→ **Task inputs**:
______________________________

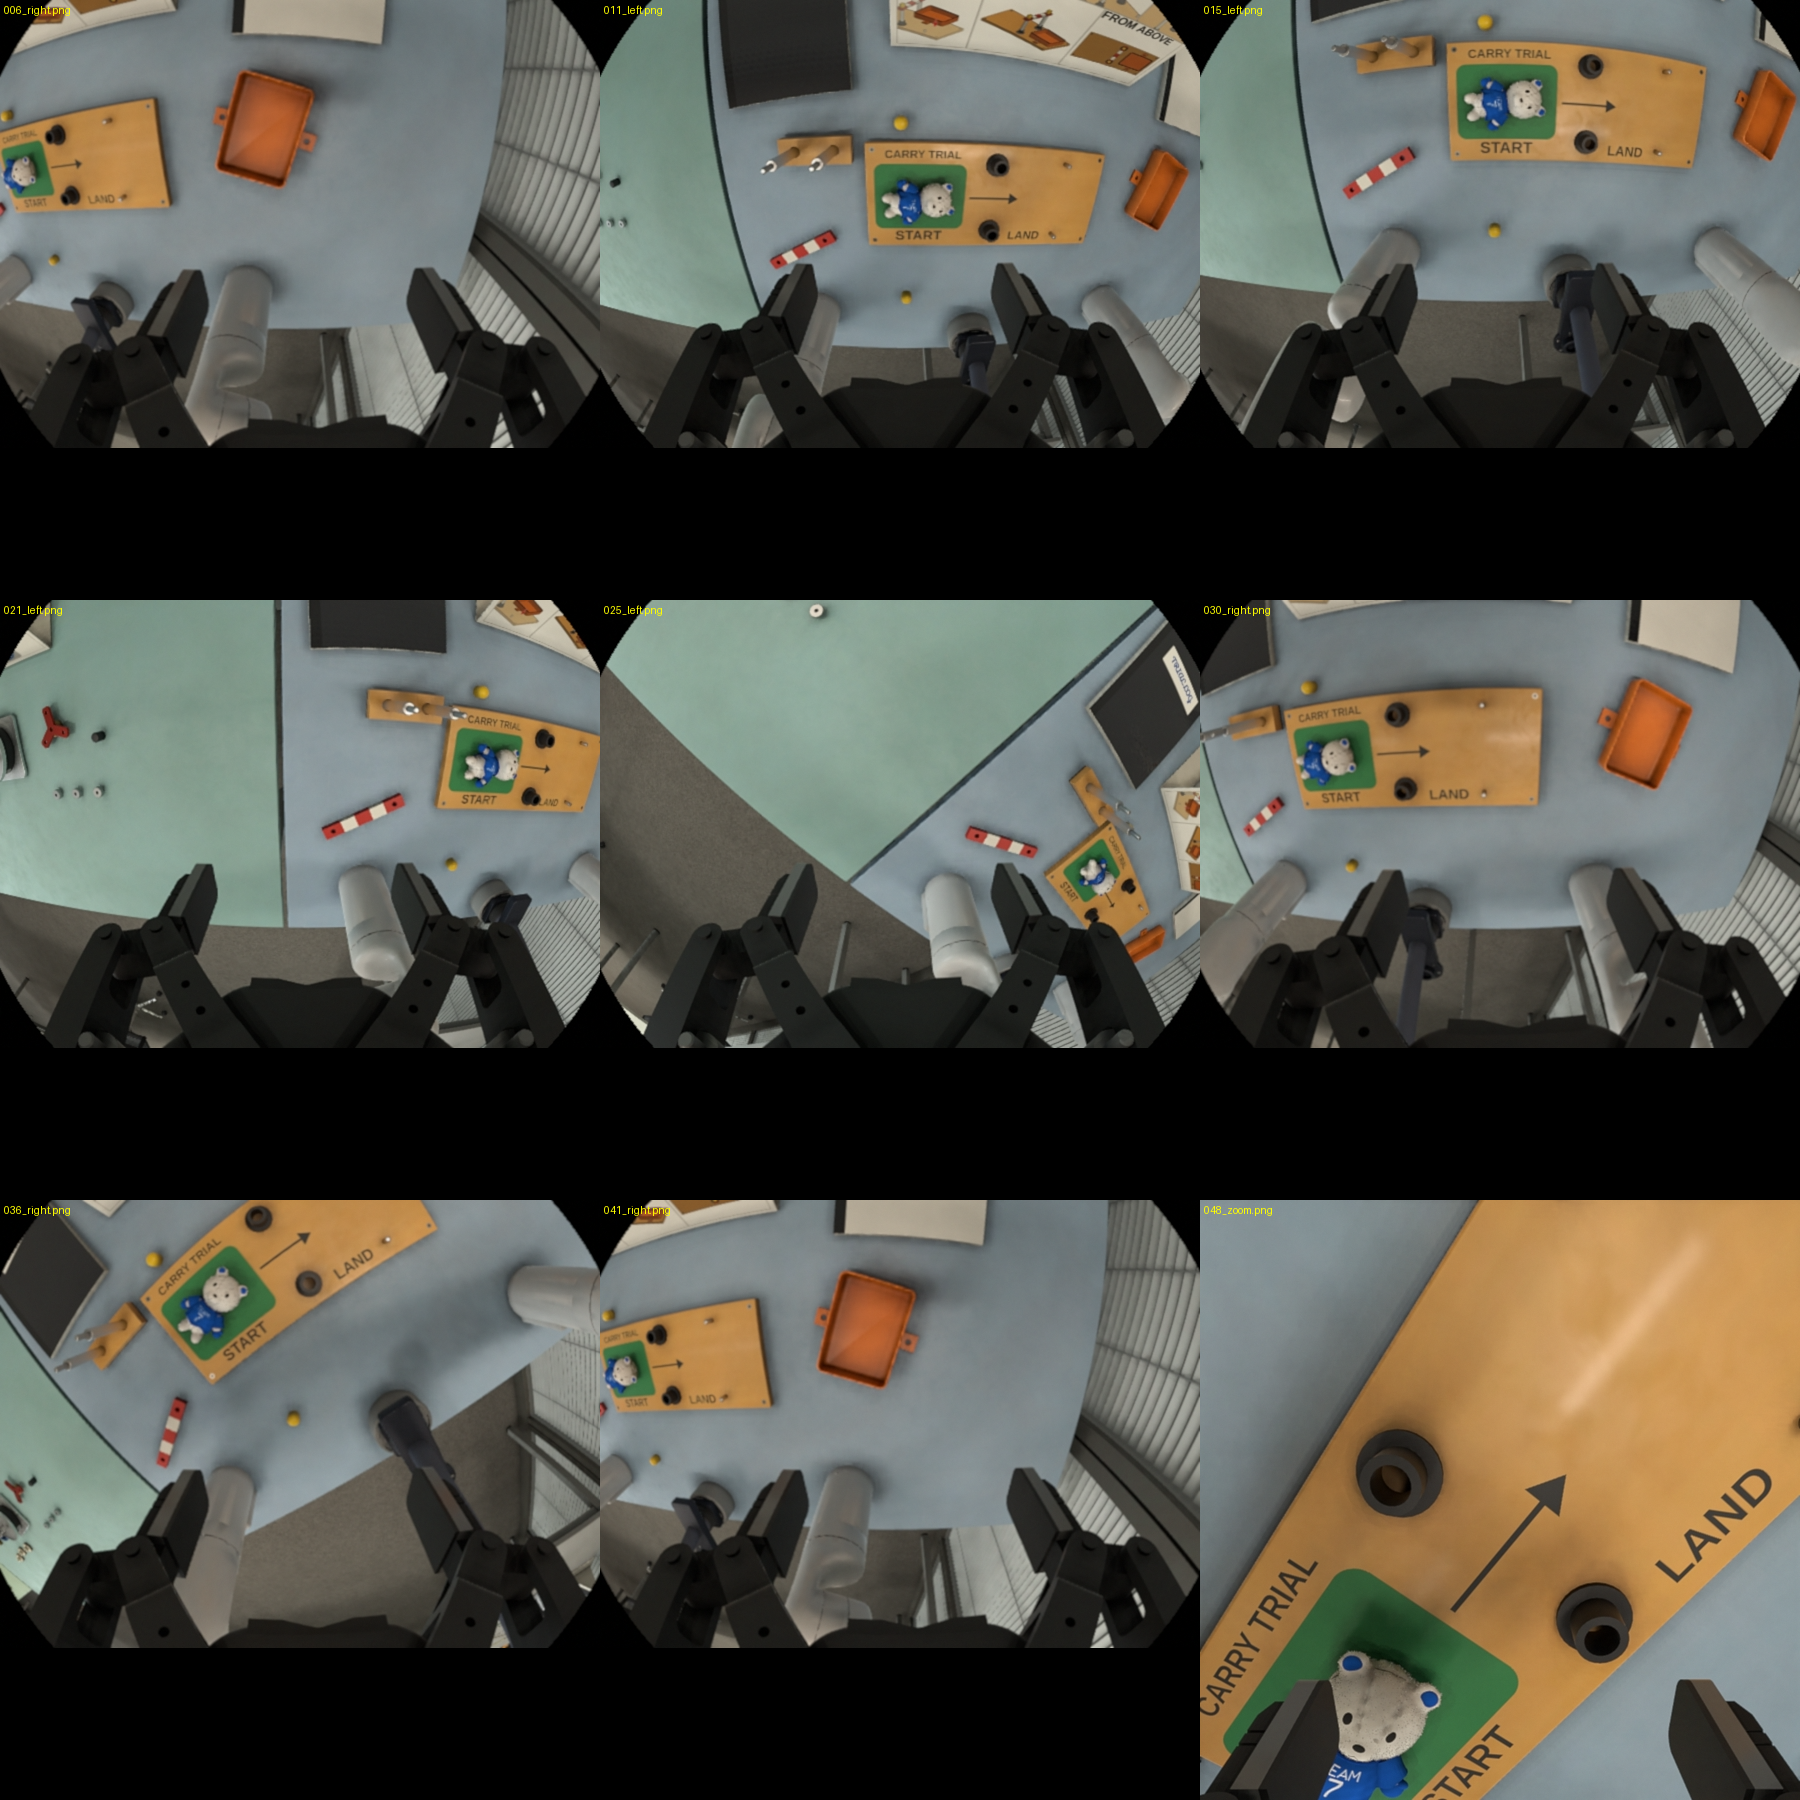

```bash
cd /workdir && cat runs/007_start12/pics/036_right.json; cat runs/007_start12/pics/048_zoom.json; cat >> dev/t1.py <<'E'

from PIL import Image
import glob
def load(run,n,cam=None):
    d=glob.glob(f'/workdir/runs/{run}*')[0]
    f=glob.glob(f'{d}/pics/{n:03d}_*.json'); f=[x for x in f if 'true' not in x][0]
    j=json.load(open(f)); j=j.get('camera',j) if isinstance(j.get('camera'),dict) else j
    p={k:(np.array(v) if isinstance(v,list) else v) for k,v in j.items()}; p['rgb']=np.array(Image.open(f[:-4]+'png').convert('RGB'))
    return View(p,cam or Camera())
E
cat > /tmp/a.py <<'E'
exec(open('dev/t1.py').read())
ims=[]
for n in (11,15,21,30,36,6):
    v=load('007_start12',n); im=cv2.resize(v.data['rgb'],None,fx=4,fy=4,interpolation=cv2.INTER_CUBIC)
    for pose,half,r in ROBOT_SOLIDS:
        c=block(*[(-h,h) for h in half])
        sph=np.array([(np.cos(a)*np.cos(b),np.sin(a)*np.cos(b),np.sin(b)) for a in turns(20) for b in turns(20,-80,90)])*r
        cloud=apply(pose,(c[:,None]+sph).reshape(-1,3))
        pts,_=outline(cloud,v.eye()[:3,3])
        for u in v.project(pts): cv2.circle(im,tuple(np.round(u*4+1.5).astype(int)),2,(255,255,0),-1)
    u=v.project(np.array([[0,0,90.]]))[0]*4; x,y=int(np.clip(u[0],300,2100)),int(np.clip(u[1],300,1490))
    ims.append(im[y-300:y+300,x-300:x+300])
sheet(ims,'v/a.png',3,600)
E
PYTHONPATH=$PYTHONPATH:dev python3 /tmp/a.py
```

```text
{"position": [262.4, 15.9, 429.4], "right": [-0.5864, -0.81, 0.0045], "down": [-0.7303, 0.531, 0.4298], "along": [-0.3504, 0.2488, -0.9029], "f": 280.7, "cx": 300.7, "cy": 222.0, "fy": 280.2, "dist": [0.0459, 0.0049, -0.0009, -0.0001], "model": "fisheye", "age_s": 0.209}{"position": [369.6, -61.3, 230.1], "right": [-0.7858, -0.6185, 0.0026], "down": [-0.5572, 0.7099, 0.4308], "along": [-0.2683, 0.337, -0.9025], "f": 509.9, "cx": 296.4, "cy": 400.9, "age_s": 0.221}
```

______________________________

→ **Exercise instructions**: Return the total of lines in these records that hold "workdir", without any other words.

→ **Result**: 2